MUSIC
Fanfare Reviews Volume One - by Peter Burwasser
Composer Masterworks Volume One received an excellent review in Fanfare magazine in its July/August 2019 issue. The full review is reproduced below.
FEATURE REVIEW by Peter Burwasser
Jean Tews was a Canadian pianist approximately contemporary with Glenn Gould (she was born in 1929, he in 1932) and a fellow student of his, but that is about all they had in common. As evidenced by this lovely recording, her playing was relaxed and infused with natural, poetic phrasing, rarely expressing the bold, exciting, and also frequently eccentric musical personality of Gould. After graduating from the Toronto Conservatory of Music (now the Royal Conservatory), she suffered through a bad first marriage (her husband was abusive) before marrying Lothar Tews, a German automobile executive.
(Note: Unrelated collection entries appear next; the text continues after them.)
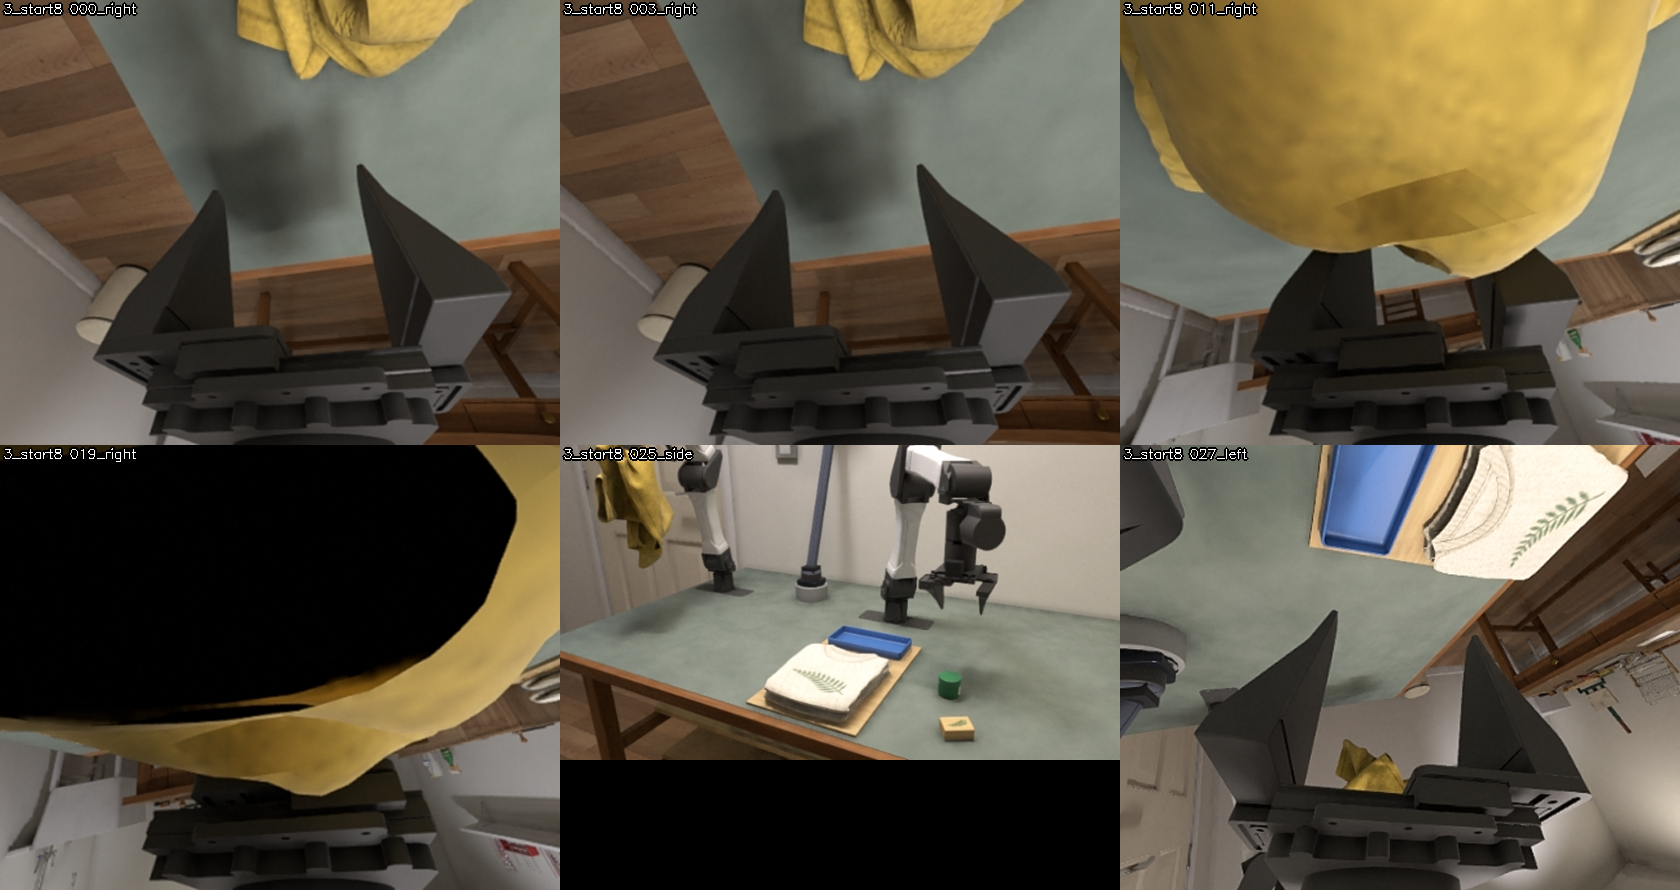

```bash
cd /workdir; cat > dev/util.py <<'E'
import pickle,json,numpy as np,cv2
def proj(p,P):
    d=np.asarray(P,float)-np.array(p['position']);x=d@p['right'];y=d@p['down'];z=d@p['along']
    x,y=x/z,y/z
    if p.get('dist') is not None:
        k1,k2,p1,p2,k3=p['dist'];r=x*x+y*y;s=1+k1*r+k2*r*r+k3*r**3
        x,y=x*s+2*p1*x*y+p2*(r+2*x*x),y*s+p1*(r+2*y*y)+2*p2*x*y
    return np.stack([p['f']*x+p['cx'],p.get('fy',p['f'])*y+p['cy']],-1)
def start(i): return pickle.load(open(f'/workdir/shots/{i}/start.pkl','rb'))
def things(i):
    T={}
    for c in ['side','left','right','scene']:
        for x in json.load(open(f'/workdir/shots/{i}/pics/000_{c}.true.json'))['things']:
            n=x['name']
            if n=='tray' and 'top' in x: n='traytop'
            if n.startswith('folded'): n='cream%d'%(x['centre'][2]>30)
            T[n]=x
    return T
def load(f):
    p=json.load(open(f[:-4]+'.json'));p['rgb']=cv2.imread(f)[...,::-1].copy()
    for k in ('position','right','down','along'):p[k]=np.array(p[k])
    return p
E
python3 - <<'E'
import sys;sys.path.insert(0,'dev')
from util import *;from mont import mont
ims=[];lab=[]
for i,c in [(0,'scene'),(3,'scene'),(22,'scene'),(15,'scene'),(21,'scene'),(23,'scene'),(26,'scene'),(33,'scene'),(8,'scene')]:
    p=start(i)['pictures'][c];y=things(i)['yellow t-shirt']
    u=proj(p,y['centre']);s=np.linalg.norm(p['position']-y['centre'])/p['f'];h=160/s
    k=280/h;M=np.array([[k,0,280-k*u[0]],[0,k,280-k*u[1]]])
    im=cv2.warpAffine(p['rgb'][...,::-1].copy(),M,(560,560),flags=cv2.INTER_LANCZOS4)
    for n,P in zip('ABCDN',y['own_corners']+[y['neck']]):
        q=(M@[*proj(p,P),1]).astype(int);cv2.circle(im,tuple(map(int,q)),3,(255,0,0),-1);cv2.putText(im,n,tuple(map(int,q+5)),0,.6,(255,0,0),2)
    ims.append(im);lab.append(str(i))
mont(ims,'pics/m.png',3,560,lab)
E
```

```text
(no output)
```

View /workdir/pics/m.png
He purchased state of the art recording equipment for her, and she spent the rest of her days producing many hours of music from the core repertoire, starting in the late 1980s, which is the basis for this new series. Her public career was limited. She embarked on a concert tour in Germany in the last year of her life, but fell ill near its outset and died of breast cancer in 1993.
Overall, this is a highly engaging recital, showcasing a deeply committed artist who, at her best, shapes the music with extreme care, a lovely sense for harmonic texture, and dramatic insight. There is no sense in comparing these recordings to other versions (all of this music has been copiously recorded); Tews had a unique voice, away from the fray of public concertizing, allowing her to concentrate on intimacy and elegance. None of the music on this first selection of the Tews tapes is especially virtuosic. In the moderately paced Brahms Intermezzos, the Chopin Nocturne and Prelude, and in both selections from Mendelssohn’s Songs Without Words, Tews revels in beautifully controlled dynamic phrasing. This is certainly the strong point of the release, and I expect to continue to listen to this playing for sheer pleasure.
The main critique about Tews’s playing is that she can be overly cautious in the few pieces here that do require some fire. Certainly, the Brahms Waltzes lack their usual vivacity when played at these slower tempos. But then again, Tews manages to make the two Chopin Études her own, with attention to melodic complexity and harmonic texture, despite the lack of flashiness normally associated with this music.
There are some interesting technical aspects to this project. The lovely-sounding piano is a Kawai EX Concert Grand, and the microphone used for the project was the exotic and extremely expensive (around $10,000) Calrec Mark IV Soundfield, feeding one of Sony’s first professional high-end DAT decks, the PCM-2500. I detected some minor over-modulation on one or two tracks, but overall the sound is intimate and very natural.